L’Assemblée nationale sandiniste du Nicaragua a approuvé des réformes qui prolongeraient le mandat présidentiel à six ans, permettraient la nomination d’un nombre illimité de vice-présidents et permettraient une plus grande implication de l’armée dans les affaires de police.
Ortega a également élevé son épouse, Murillo, de vice-présidente à co-présidente. Dans le cas de la mort d’Ortega, les réformes permettraient à Murillo de lui succéder sans qu’il soit nécessaire de convoquer de nouvelles élections.
Depuis son retour au pouvoir pour un second mandat en 2025, Trump s’intéresse activement à la politique latino-américaine, notamment en pesant sur les élections de la région.
Il a soutenu à plusieurs reprises des candidats de droite pour remplacer les dirigeants de gauche et a menacé de suspendre le soutien financier américain, en fonction des résultats des élections.
Au Venezuela, Trump a également autorisé une opération militaire le 3 janvier pour destituer le président de l’époque, Nicolas Maduro, adversaire de longue date – une décision largement dénoncée comme une violation du droit international. Depuis, il a également menacé Cuba d’une action militaire.

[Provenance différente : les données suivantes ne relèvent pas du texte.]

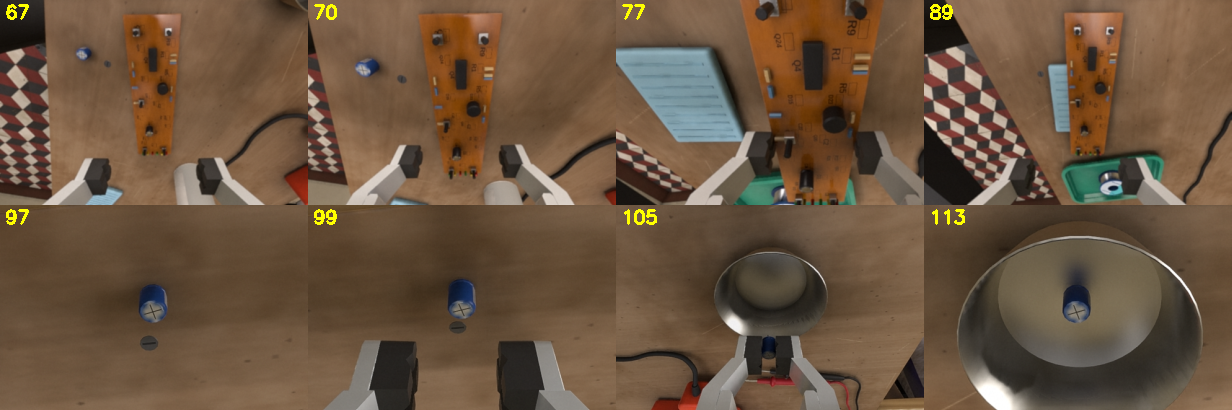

Le Nicaragua n’a pas fait l’objet d’autant d’attention de la part de Trump, même si Rubio l’a mentionné à plusieurs reprises dans le même contexte que Cuba et le Venezuela. Le secrétaire d’État a également qualifié le gouvernement Ortega-Murillo d’« ennemi de l’humanité ».
Dans la déclaration de lundi, Rubio a réaffirmé le soutien des États-Unis aux militants des droits de l’homme au Nicaragua.
« Les États-Unis se tiennent aux côtés du peuple nicaraguayen qui, comme Rivera, aspire à un Nicaragua libre », a-t-il écrit.